先程まで隣にいた少女の姿が、胸に残り続けていた。

(君は、誰なんだ?)

強く、優しく、そしてどこか懐かしいーーそんな人だった。

初めて会ったはずなのに、どうしてこんなにも心に引っかかるのだろう。まるで、遠い昔に大切なものを一緒に分け合ったような、不思議な感覚があった。

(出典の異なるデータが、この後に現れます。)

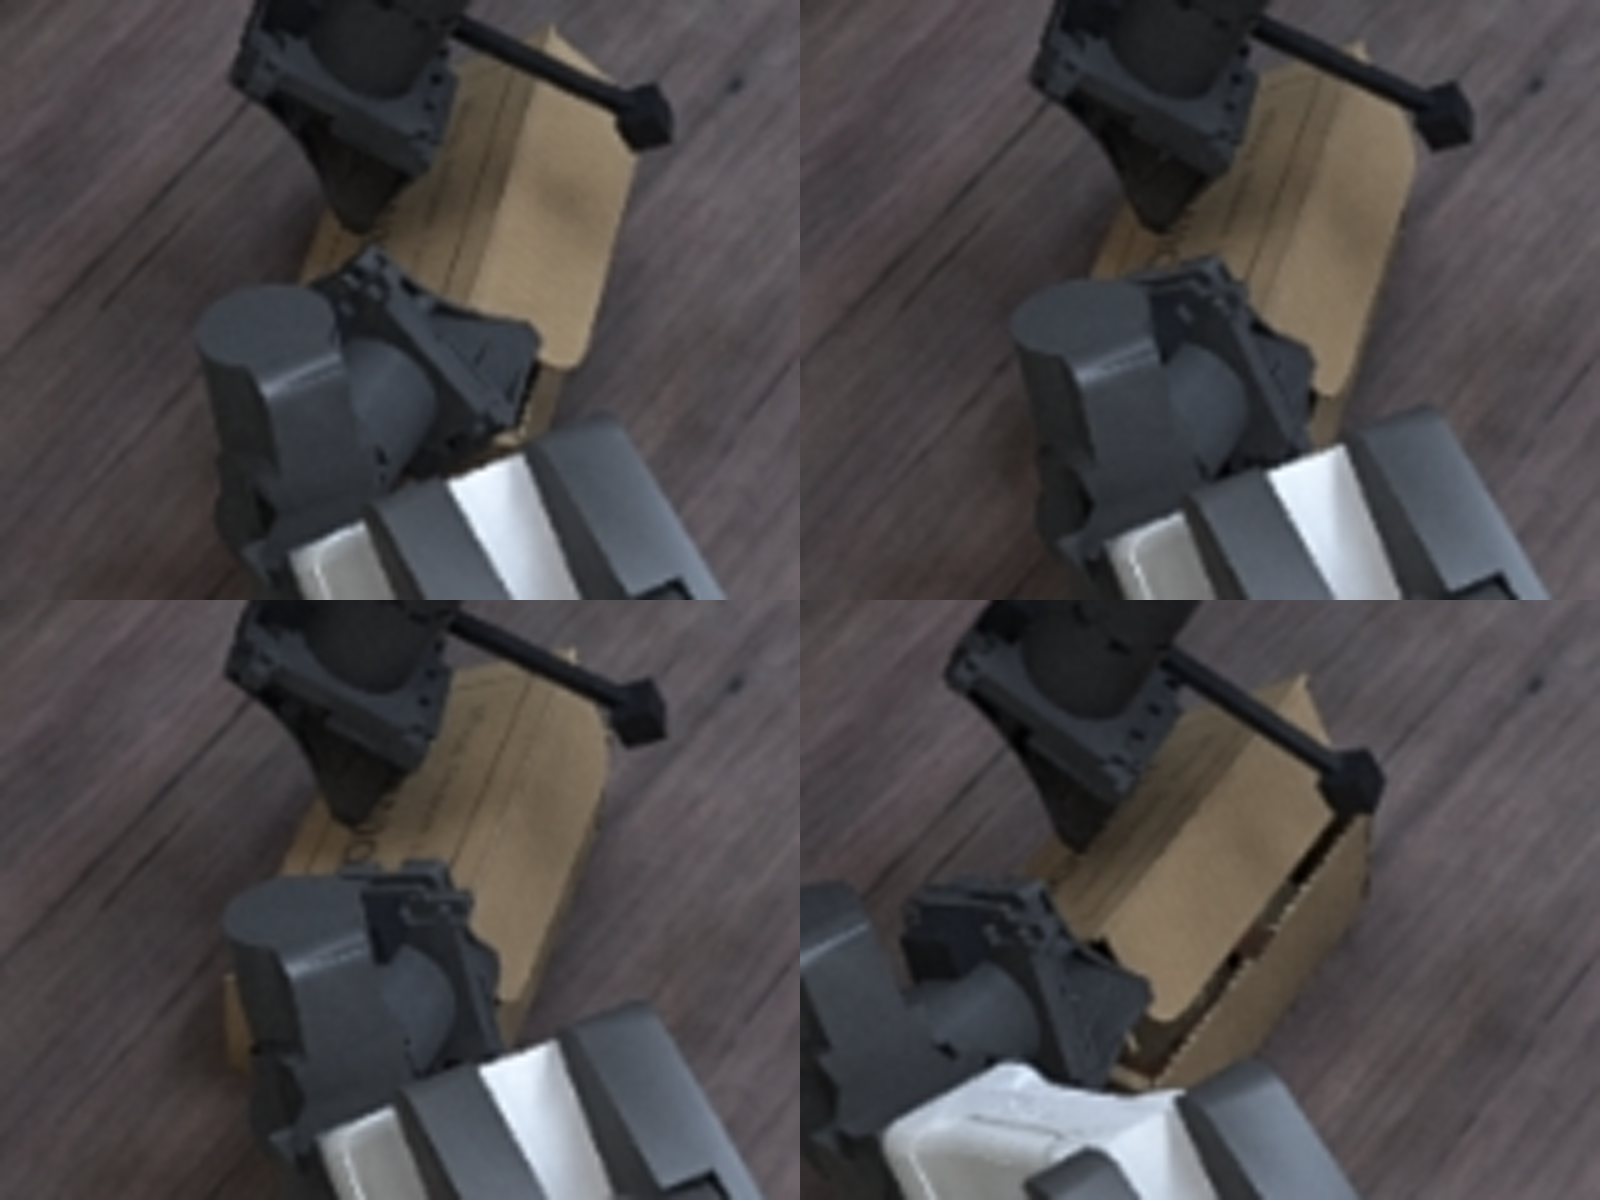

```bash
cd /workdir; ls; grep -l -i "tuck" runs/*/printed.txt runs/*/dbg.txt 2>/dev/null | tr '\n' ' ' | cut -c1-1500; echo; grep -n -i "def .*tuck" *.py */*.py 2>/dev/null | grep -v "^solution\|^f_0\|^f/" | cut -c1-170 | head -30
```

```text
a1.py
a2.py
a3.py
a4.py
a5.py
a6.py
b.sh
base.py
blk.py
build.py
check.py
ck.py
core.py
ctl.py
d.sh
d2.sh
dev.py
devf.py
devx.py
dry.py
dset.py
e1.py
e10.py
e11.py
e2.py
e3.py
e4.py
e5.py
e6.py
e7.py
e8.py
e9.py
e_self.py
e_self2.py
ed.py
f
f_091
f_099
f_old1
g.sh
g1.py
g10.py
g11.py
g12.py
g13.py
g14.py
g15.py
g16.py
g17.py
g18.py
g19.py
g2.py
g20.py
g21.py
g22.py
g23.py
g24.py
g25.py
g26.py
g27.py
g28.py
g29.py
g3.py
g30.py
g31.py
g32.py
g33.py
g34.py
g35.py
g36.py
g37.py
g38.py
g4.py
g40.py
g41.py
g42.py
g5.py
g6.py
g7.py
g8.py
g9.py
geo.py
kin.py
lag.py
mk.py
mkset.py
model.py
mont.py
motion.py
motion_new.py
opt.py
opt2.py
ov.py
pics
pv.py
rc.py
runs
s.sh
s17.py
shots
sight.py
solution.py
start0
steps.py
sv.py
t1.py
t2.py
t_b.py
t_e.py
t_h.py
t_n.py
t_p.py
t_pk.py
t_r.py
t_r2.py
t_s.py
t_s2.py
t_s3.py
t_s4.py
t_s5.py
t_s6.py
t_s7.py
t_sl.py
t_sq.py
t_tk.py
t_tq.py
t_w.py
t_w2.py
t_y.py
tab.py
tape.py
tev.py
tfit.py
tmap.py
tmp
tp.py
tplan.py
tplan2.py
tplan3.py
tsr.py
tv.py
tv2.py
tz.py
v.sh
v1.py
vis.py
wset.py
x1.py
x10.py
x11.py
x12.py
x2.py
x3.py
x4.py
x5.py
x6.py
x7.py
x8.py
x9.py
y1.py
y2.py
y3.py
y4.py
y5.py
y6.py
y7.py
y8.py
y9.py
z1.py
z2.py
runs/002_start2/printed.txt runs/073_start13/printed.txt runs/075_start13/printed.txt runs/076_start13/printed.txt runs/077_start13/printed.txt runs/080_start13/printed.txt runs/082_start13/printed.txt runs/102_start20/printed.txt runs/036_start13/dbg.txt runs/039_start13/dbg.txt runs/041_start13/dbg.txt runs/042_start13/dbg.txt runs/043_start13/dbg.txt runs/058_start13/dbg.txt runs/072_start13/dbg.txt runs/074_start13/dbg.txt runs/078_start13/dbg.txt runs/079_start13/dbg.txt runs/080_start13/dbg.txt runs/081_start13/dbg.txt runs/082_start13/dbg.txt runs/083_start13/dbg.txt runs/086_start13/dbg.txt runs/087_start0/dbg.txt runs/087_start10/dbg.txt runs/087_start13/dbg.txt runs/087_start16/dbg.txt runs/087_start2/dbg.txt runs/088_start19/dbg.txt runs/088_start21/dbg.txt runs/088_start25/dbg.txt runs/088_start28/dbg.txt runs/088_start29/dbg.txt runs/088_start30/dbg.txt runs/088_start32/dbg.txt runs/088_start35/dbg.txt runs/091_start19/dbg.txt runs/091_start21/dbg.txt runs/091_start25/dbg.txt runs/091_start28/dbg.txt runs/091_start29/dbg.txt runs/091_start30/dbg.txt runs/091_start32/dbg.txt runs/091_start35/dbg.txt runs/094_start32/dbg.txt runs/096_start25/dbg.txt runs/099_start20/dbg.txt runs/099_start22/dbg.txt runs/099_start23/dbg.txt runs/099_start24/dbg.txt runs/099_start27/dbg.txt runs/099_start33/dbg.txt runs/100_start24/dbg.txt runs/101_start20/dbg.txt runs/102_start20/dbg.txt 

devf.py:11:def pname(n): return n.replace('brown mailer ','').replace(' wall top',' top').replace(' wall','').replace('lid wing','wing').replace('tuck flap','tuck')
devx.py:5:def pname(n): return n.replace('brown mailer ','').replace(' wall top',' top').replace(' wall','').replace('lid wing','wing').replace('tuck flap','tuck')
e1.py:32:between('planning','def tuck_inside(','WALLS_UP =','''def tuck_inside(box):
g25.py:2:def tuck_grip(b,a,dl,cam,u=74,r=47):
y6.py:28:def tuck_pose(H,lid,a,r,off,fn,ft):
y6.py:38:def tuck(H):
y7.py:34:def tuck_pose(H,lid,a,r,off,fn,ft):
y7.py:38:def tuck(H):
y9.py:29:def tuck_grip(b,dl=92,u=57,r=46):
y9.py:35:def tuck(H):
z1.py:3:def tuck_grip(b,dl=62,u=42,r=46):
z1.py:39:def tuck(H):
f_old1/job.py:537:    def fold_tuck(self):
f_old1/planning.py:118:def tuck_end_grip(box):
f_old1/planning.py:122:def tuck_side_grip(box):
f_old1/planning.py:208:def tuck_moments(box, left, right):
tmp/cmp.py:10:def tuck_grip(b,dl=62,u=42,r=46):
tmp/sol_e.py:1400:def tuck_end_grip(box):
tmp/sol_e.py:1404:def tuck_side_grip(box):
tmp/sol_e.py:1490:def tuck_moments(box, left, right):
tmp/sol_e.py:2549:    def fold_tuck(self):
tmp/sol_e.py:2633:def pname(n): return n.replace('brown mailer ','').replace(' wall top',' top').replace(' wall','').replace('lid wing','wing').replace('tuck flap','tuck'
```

言葉にすればたった一言、「泣いてもいい」という優しさだった。

けれどその一言が、自分を支えていた仮面をそっと外し、内側の弱さに触れてくれた。

誰にも言えなかった悲しみを、誰かに赦されたような気がした。

(……君は、何かを知っていたのか?それとも……)

考えれば考えるほど、言葉にならない感情が胸に渦巻く。

けれど、それは決して重苦しいものではなかった。ただ静かに、温かく心の奥に灯るものだった。

(……名前を、聞き忘れた)

名前すら知らないのに、こんなにも心に残る人がいるなんて。

ふと、彼女のテネブラエ王家特有の深い紫の髪と深紅の瞳が脳裏に浮かぶ。

(また会えるだろうか)

それが願いなのか、確信なのかは分からなかった。

ただ、どこかでまた出会える気がしてならなかった。

――まるで、ずっと昔に別れた“魂の半身”に、もう一度巡り合ったような。

そんな想いを胸に抱きながら、俺は静かに歩を進めた。